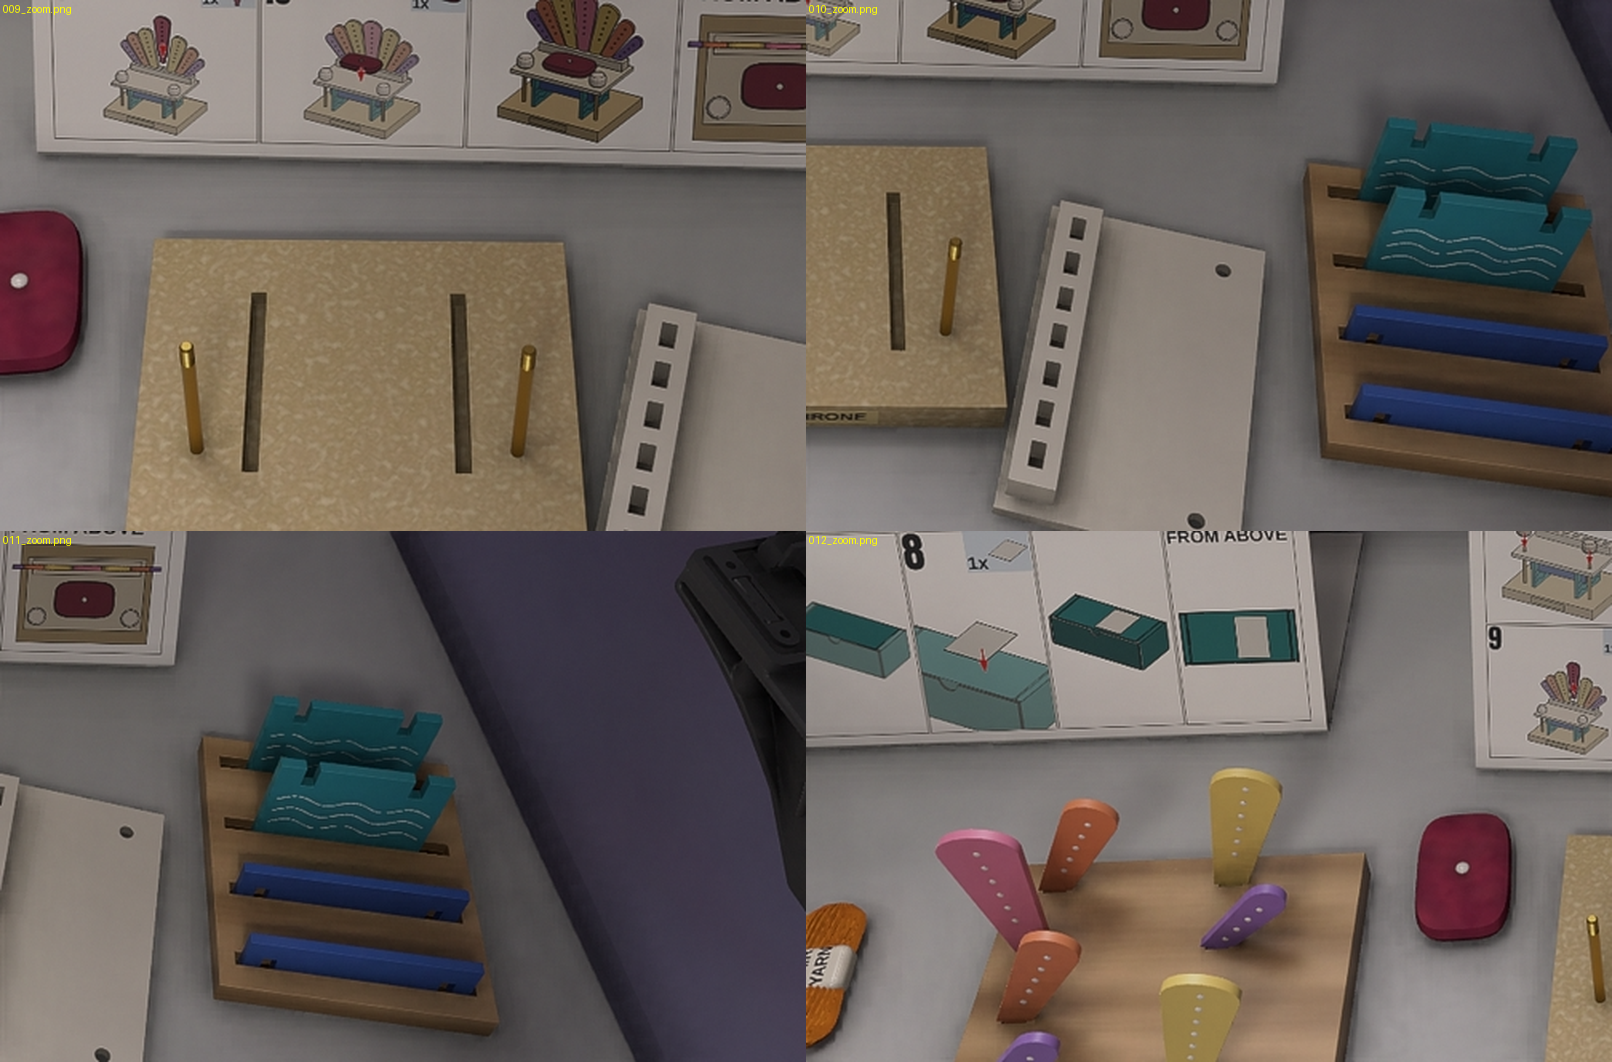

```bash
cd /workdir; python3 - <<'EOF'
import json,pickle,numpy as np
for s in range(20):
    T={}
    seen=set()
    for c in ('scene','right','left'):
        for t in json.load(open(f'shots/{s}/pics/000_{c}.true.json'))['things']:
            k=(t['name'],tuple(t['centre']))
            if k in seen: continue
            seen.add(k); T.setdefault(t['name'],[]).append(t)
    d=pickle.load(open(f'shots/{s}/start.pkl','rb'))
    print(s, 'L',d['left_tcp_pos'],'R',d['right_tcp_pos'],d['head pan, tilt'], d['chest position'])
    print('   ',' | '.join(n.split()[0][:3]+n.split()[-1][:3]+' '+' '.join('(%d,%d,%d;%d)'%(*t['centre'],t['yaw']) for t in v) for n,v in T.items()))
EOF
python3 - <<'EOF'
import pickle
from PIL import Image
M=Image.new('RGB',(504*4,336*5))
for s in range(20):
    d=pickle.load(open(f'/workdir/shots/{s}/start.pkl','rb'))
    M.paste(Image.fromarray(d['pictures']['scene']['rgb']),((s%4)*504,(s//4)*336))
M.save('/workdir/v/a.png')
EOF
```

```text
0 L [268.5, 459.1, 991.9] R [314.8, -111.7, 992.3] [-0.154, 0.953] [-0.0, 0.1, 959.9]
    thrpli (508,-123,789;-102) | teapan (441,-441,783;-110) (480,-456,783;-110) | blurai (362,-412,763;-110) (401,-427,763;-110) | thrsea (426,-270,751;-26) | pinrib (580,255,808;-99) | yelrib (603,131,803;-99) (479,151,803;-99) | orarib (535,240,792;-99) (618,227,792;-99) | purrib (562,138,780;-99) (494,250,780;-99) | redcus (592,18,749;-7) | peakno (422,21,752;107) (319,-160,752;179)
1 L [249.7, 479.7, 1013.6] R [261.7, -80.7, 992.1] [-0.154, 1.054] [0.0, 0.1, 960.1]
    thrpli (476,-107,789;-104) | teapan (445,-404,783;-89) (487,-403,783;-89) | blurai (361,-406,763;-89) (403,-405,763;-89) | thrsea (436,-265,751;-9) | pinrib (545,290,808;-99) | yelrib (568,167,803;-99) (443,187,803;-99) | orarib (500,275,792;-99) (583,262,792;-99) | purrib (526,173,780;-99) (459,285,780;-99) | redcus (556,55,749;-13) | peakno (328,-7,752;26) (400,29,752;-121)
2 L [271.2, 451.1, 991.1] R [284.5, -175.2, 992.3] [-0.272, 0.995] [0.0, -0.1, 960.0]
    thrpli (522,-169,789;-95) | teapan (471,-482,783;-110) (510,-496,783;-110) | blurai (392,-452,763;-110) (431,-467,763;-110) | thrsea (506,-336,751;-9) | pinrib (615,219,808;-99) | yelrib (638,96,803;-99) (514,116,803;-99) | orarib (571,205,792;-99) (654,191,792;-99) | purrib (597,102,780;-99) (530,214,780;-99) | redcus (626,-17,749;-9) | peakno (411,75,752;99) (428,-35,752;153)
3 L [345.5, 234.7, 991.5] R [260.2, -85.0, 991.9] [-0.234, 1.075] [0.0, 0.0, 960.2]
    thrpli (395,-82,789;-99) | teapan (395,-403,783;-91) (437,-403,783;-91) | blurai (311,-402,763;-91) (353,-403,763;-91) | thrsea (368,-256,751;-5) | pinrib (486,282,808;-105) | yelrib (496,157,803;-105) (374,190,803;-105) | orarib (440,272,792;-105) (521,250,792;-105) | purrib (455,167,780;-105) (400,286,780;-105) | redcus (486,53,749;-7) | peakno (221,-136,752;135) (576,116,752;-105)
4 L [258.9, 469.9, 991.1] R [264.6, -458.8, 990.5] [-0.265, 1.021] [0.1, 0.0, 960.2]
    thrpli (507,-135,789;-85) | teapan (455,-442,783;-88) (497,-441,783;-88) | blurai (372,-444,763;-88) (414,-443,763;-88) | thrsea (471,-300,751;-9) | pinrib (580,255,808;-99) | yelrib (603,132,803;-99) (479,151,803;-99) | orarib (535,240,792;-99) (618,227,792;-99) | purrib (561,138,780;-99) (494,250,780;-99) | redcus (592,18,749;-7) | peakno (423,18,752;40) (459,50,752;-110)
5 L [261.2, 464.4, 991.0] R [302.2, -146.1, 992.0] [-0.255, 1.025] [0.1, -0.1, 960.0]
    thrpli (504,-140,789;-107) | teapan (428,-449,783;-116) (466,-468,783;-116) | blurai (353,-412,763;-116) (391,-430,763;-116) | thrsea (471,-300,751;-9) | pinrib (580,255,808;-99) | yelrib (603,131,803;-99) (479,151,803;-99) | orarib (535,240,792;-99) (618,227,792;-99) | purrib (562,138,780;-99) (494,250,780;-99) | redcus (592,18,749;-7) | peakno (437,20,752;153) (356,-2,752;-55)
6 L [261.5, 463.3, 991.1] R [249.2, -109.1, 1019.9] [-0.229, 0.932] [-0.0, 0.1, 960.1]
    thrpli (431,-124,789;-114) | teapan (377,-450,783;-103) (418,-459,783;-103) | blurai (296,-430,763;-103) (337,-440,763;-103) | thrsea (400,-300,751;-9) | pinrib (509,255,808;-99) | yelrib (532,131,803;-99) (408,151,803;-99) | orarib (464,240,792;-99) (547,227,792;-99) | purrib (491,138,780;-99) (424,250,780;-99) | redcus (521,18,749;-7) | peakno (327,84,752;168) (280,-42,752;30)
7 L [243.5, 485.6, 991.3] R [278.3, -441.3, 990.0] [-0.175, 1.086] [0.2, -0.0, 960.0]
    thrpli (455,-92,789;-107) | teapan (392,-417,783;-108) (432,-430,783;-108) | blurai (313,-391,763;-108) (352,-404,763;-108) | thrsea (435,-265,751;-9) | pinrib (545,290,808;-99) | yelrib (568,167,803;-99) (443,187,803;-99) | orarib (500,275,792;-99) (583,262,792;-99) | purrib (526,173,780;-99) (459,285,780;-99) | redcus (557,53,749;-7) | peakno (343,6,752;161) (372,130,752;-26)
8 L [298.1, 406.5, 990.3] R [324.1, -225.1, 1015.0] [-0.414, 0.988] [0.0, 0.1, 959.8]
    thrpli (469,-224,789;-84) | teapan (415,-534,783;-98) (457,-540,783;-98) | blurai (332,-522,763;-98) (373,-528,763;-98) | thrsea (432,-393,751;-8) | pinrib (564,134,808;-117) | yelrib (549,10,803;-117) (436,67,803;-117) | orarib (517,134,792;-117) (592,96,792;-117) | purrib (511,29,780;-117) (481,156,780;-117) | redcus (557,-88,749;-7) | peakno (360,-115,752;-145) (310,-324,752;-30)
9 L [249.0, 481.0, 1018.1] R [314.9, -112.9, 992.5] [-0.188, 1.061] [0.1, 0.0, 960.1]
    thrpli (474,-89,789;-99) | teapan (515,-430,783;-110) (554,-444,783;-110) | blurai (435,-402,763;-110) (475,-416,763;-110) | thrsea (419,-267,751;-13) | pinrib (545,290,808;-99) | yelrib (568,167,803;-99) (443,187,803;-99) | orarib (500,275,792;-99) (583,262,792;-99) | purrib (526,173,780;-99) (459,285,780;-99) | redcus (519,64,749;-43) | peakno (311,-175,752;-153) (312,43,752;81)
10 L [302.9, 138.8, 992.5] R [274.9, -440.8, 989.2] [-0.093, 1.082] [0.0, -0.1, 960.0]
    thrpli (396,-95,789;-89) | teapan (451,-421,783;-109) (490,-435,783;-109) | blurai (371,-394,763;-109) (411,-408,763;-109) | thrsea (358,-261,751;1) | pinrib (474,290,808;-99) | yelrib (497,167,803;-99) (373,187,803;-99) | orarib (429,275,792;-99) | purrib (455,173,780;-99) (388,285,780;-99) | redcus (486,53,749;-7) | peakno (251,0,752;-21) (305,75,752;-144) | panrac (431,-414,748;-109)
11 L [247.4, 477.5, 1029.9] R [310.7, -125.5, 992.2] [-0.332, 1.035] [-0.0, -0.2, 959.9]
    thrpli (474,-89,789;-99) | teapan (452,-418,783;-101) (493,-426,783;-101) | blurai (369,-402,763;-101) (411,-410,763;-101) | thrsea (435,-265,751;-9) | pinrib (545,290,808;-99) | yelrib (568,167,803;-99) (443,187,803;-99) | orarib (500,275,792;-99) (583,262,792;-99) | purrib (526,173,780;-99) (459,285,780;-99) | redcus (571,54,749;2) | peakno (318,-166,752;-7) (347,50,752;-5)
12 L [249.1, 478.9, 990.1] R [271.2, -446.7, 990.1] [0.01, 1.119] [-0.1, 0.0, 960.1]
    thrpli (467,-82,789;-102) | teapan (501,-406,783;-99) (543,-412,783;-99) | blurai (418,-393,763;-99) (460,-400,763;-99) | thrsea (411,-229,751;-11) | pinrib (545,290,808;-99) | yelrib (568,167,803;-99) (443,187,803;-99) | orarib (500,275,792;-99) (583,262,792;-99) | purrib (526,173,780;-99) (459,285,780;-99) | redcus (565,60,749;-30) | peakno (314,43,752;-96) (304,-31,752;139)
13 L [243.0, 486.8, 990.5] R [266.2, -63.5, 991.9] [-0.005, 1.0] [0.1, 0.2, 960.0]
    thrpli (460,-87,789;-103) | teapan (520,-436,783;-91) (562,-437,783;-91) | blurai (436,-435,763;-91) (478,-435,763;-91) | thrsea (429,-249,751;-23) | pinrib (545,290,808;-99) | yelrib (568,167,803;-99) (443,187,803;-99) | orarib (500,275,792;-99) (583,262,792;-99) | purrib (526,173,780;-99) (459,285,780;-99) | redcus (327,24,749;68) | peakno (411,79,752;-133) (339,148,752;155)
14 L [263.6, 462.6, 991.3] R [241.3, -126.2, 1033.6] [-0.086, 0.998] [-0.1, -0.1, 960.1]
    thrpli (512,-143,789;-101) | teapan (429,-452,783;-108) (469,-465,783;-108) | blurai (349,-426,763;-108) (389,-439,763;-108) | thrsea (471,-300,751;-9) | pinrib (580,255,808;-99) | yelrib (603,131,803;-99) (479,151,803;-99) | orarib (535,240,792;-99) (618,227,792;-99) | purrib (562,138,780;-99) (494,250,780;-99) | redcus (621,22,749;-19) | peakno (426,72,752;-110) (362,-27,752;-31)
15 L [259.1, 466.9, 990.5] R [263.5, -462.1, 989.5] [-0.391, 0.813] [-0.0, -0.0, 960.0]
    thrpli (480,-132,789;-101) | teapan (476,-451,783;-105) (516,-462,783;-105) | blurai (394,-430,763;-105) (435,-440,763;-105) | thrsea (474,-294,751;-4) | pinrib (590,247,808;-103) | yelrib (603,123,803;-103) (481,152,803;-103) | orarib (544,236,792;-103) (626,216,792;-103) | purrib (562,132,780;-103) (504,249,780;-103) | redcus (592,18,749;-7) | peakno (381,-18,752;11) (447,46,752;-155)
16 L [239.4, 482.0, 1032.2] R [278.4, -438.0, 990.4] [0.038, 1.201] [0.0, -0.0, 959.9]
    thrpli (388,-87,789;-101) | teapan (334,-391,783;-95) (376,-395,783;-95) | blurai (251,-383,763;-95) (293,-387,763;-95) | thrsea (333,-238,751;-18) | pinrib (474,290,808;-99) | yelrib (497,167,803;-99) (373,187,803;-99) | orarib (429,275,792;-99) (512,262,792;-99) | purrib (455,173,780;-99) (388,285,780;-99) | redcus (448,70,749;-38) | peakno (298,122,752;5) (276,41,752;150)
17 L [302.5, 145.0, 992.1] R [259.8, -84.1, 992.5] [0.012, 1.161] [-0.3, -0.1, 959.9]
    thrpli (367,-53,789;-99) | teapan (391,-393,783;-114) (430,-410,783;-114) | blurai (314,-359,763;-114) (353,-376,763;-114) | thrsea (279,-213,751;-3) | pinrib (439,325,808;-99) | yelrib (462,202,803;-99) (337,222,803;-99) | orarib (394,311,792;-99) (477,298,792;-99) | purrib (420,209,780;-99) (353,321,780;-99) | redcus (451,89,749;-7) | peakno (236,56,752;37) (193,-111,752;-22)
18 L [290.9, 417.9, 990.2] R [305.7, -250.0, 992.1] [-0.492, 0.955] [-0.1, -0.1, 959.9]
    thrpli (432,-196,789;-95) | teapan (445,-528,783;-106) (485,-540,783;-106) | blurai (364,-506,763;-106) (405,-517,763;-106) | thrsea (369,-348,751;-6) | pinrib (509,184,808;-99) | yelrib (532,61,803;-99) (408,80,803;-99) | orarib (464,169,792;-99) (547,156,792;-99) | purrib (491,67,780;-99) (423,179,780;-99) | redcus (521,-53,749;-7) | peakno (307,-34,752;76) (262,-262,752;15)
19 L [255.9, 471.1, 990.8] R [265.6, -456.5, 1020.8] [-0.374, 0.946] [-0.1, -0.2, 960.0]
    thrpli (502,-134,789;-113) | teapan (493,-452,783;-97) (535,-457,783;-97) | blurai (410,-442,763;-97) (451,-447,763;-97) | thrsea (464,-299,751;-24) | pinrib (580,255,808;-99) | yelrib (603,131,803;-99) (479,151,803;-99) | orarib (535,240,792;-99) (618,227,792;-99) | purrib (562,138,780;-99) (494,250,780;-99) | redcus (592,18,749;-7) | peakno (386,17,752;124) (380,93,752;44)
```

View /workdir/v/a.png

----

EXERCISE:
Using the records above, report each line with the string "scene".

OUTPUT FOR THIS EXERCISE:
    for c in ('scene','right','left'):
    M.paste(Image.fromarray(d['pictures']['scene']['rgb']),((s%4)*504,(s//4)*336))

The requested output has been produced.